“Hydroxychloroquine alone has a relative effectiveness. Only the combination of the two drugs [HCQ along with azithromycin] is really effective, the value of this treatment is that it is prescribed as soon as possible, before the onset of pneumonia; its effectiveness in severe condition is limited. “
–Dr. Didier Raoult
The primary question: Is hydroxychloroquine (HCQ) effective in fighting SARS-CoV-2 and the associated COVID-19 condition?
This seemingly simple question has resulted in strangely bitter debate, not to mention a great deal of confusion. We do our best to provide a well-reasoned answer, starting with simple logic.
What would it take to answer such a question in either the affirmative or the negative?
First, let us note that it takes far less evidence to answer in the affirmative. The reason for this is that a medication—any medication—can be used in multiple ways.
In particular, HCQ has been tested as a pre-exposure prophylactic (PrEP) in healthy individuals, as a post-exposure prophylactic (PEP) in exposed individuals (who may or may not have ingested a viral load sufficient to reach threshold for infection), as an early treatment for patients beginning to exhibit symptoms, as a later treatment for patients whose symptoms have progressed, and also for critically ill patients.
If HCQ proves to be effective in just one of these circumstances, at any dosage, and in any combination with other therapies, then we answer the primary question in the affirmative.
However, in order to answer the primary question in the negative, we must demonstrate that HCQ fails to confer benefit as PrEP, as PEP, for patients in the early symptom stage, late-stage patients with well developed COVID-19, and also for those who are critically ill. This may be the case, but answering the primary question in the negative requires substantial evidence in every one of these circumstances.

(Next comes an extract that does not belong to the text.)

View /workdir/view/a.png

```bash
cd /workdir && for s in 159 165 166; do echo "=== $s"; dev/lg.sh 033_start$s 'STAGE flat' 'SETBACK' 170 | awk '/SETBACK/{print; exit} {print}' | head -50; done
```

Not only that, but we must be certain that the evidence indicates a lack of efficacy of the best possible treatment during each of those circumstances, meaning optimal dosage and as part of an optimal cocktail of medicines and other treatment.
While one, well-run, large experiment may answer the primary question in the affirmative, many studies would be required to answer the primary question in the negative.
The Hydroxychloroquine Hypothesis: That there is some appropriate dosage of hydroxychloroquine, alone or in some combination with other medication, that successfully prevents some COVID-19 cases (PrEP/PEP) or treats some COVID-19 sufferers (Early/Late/Critical).
Thus, logically, the following experimental results would indicate an affirmative answer to the HCQ Hypothesis:
Let us also define a Primary HCQ Hypothesis, which excludes late stage or critical patients. In general, an antiviral treatment should be applied within the first few days of symptoms.
After the symptomatic period, many viruses (including coronaviruses) have been fought off and cleared from the body. At that point, only the symptomatic response or disease state remains. Should the HCQ Hypothesis prove valid, it is almost certainly the case that this is due to evidence affirming the Primary HCQ Hypothesis.
Now, note that the case for the Primary HCQ Hypothesis looks extremely strong:
Out of 29 studies, including half a dozen RCTs, the worst that can be said of any single result is that the study was, on its own, underpowered to achieve statistical significance. However, together, as we clearly see, the aggregated effects meta-study goes far beyond statistical significance. These collective results (or those more positive) would only happen by chance about once in ten random million simulations.
So, how then could it be that so many people still argue that HCQ “proved ineffective”, or as USA Today confidently stated on March 21, 2020, just two days after Trump first mentioned HCQ, “snake oil and false hope” (strangely prior to the publication of much evidence at all, aside from the small pilot Gautret/Raoult et al paper that showed great promise, and the numerous highly positive rationale papers)?
Clearly such declarations defy basic logic as there is no evidence to date that HCQ fails as an early treatment therapy.
Oddly, many scientists and doctors point to WHO trials (which were problematic on many levels: late-stage, using a uniquely high dosage, and without a macrolide or zinc) and the Brazilian study published in the NEJM (because PRESTIGE!), which similarly tested late-stage patients (12% were even recruited from the ICU ward) and in which nearly 40% of the patients in the control group were previously treated with one of the medications being tested (oopsie?).
Even if the aforementioned late-stage experiments were impeccably run and HCQ failed to help late-stage sufferers of COVID-19, they cannot speak to the Primary HCQ Hypothesis—that HCQ effectively treats COVID-19 patients during the early stages.
Remaining entirely unblemished after a year of trials and observations, the current evidence in favor of the Primary HCQ Hypothesis fully validates the HCQ Hypothesis. The logic is so simple that it almost feels like your livelihood would have to be on the line to deny it.